Por Gonzalo Oliveros
Un Magistrado colombiano, que me honra con su estima, me reclama una de mis pasadas barras. Aquella en la cual utilicé ese término y el de magistrados, para referirme a quienes, en la más alta instancia judicial caraqueña, deciden favorablemente cuanta solicitud haga la usurpación.
No hay en la administración pública, allá y aquí, posición más emblemática que esa. La de juez o magistrado. Quien ella ejerza está obligado a ser imparcial, no a parecerlo. En cualquier caso, solo tendrá efectivamente tal condición si en efecto lo es.
Quienes, privilegiando sus opiniones políticas o personales, deciden una causa, tendrán el título y hasta el cargo, pero no lo serán. Serán otra cosa. Se sentencia para aplicar la ley, impartiendo justicia. Inhibiéndose cuando en derecho corresponde. Resolviendo el conflicto y no creándolo.

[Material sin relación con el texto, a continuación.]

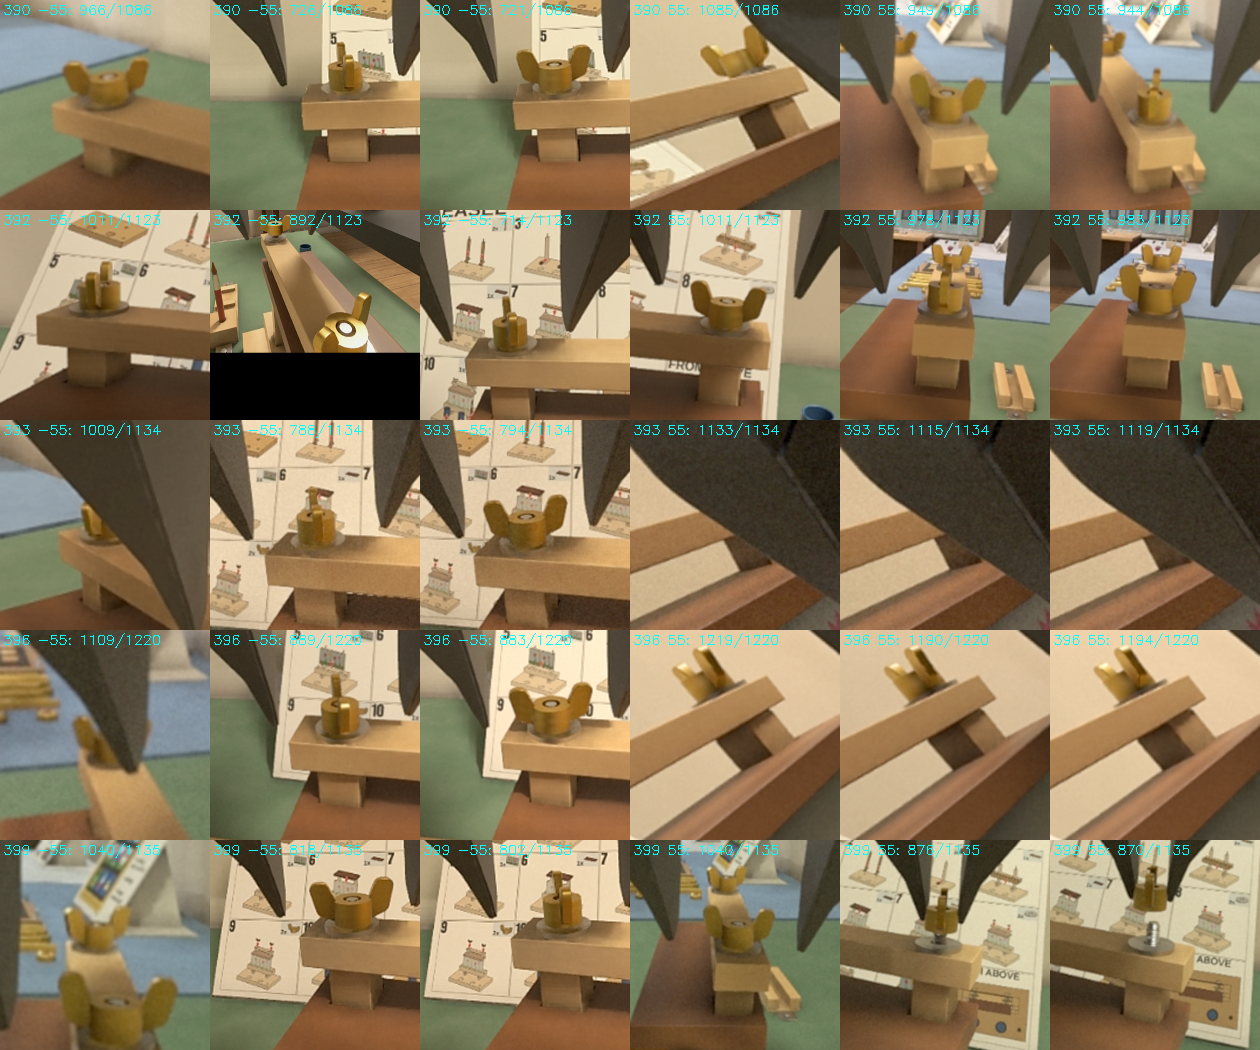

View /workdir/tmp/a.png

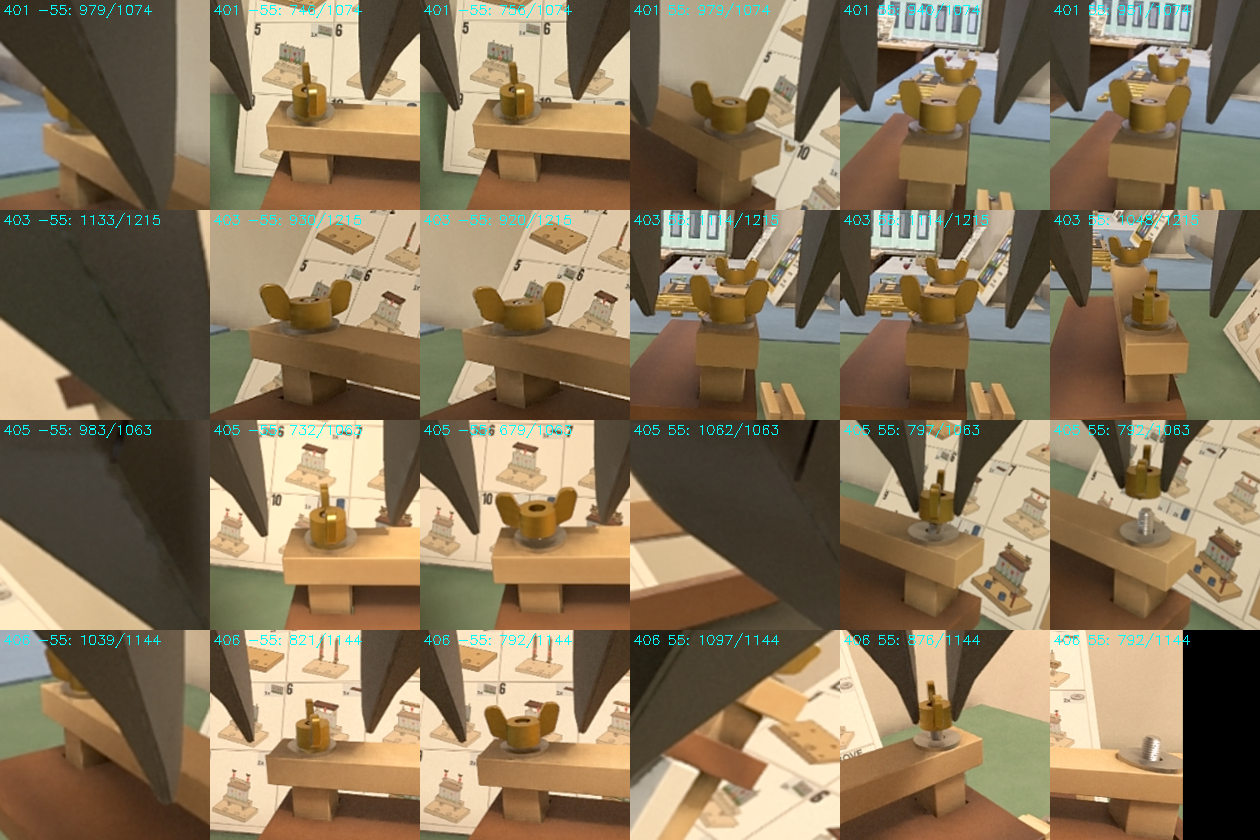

Lo que ocurre en Venezuela es responsabilidad de muchos. En buena medida ella sobre los hombros de quienes, ejerciendo la función jurisdiccional, han privilegiado sus posiciones políticas en desmedro de la recta aplicación de la justicia.
Desde mucho antes de finales del 2015, jueces y magistrados venezolanos se prestaron para trastocar la democracia. Y, lamentablemente, tuvieron éxito en su labor. Si ellos a través de sus sentencias hubieren puesto reparo al ocupante del Palacio de Miraflores, quizás la situación nacional sería otra.
Meditando lo afirmado por el Magistrado colombiano, pareciere que él tiene razón en su afirmación.
Sirva lo que nos ocurre en mi país como corolario de que la política no debe entrar al recinto judicial. En nuestro caso, la democracia salió espantada.